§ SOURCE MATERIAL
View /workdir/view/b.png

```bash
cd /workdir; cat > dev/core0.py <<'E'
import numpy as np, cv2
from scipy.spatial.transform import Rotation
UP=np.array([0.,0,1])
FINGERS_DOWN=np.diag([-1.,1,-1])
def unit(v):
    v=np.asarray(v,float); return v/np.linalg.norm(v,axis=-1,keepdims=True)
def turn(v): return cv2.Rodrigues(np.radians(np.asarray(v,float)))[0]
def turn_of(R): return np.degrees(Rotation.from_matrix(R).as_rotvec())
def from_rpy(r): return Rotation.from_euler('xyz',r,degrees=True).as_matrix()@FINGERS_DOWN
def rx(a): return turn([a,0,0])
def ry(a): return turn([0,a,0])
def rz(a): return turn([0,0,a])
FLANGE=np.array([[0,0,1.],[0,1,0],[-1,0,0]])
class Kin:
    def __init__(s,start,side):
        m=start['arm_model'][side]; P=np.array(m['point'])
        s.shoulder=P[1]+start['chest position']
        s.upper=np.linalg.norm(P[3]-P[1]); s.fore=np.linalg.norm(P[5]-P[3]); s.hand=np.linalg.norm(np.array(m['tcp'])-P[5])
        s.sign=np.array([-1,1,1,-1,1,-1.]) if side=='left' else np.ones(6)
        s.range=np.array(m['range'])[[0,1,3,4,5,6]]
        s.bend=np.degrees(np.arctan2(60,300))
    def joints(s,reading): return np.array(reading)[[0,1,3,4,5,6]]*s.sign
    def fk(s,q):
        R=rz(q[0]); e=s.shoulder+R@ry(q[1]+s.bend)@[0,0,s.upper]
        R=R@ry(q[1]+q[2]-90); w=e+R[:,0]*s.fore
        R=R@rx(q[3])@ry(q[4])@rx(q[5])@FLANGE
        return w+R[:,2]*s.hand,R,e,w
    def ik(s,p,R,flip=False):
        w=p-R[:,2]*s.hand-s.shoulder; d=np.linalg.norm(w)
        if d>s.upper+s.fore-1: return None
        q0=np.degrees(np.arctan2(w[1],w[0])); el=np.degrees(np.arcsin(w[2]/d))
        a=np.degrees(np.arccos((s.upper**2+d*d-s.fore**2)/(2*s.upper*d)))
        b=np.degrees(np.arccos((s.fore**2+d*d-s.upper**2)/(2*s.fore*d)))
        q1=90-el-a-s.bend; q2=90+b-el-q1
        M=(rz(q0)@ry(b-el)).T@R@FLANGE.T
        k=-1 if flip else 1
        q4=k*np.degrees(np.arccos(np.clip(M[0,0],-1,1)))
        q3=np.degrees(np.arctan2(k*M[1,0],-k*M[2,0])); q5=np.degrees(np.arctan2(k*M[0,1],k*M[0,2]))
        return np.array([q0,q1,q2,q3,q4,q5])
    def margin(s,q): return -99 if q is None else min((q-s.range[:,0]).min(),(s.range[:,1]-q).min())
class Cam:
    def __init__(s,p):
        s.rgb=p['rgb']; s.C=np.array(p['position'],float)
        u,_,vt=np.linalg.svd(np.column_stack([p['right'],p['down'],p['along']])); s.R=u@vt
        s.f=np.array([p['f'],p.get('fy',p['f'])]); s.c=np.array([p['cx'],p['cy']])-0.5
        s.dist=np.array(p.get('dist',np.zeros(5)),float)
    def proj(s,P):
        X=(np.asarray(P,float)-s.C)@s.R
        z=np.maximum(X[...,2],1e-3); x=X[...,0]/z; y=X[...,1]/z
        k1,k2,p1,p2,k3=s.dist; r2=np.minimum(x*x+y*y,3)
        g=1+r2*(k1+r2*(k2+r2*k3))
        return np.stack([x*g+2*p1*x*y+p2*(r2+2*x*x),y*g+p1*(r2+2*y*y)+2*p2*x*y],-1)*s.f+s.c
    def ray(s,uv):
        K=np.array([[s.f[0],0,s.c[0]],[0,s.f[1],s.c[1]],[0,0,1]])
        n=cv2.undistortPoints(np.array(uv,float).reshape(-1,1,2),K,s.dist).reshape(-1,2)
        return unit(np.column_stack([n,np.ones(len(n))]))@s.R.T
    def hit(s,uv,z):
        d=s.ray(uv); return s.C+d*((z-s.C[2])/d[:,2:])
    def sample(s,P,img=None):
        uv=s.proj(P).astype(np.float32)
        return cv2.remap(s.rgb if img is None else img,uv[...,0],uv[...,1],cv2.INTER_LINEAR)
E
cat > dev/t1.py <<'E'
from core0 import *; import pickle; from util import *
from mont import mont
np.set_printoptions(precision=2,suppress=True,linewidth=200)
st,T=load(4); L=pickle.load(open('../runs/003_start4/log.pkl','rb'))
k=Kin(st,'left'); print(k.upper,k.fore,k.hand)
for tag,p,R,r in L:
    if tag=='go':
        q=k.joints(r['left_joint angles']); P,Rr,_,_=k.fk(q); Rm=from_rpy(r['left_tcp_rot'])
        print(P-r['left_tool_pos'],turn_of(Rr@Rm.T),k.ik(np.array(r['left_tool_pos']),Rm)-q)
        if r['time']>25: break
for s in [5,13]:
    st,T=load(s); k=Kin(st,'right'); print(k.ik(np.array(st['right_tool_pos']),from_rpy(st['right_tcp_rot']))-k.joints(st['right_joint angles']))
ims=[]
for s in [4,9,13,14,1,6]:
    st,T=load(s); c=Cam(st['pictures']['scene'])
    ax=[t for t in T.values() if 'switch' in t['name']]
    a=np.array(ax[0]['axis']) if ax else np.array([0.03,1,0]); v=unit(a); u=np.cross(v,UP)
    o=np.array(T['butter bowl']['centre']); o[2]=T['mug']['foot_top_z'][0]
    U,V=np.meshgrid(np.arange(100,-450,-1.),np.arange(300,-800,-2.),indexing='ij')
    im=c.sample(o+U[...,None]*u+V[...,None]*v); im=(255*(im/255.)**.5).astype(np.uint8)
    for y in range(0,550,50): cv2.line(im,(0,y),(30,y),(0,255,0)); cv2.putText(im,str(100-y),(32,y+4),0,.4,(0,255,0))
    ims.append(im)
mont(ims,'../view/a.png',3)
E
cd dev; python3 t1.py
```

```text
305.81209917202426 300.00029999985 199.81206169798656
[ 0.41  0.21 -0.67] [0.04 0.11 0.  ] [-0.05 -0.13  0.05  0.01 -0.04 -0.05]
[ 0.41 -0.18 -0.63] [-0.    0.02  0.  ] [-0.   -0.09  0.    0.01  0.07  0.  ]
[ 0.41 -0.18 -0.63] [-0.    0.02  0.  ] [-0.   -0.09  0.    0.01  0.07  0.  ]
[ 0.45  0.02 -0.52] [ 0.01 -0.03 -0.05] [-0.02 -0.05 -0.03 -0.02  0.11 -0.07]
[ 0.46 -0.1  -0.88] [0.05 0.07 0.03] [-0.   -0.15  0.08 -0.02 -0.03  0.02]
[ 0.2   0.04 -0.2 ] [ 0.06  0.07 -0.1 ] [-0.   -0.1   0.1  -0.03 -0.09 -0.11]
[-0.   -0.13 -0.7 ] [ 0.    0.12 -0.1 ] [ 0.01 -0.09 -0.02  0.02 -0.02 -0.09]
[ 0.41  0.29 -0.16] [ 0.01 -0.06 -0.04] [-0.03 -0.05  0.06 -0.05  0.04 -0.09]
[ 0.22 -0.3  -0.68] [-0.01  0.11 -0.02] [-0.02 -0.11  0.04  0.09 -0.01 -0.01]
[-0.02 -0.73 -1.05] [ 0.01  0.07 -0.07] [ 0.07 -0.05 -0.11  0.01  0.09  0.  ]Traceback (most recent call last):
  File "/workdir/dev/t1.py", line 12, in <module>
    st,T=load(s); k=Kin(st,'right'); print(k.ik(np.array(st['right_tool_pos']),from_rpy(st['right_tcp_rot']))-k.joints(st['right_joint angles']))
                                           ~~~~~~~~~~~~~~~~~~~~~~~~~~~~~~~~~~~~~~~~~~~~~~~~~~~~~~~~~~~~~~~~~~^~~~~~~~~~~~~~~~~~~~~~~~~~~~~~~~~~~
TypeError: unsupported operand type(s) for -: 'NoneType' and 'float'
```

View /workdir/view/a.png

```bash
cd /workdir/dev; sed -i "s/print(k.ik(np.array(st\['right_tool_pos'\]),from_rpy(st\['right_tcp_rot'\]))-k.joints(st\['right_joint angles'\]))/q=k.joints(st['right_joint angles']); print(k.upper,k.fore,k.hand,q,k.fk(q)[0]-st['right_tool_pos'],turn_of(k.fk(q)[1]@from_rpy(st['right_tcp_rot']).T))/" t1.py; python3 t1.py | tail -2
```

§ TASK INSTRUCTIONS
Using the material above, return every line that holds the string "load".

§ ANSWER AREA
st,T=load(4); L=pickle.load(open('../runs/003_start4/log.pkl','rb'))
    st,T=load(s); k=Kin(st,'right'); print(k.ik(np.array(st['right_tool_pos']),from_rpy(st['right_tcp_rot']))-k.joints(st['right_joint angles']))
    st,T=load(s); c=Cam(st['pictures']['scene'])
    st,T=load(s); k=Kin(st,'right'); print(k.ik(np.array(st['right_tool_pos']),from_rpy(st['right_tcp_rot']))-k.joints(st['right_joint angles']))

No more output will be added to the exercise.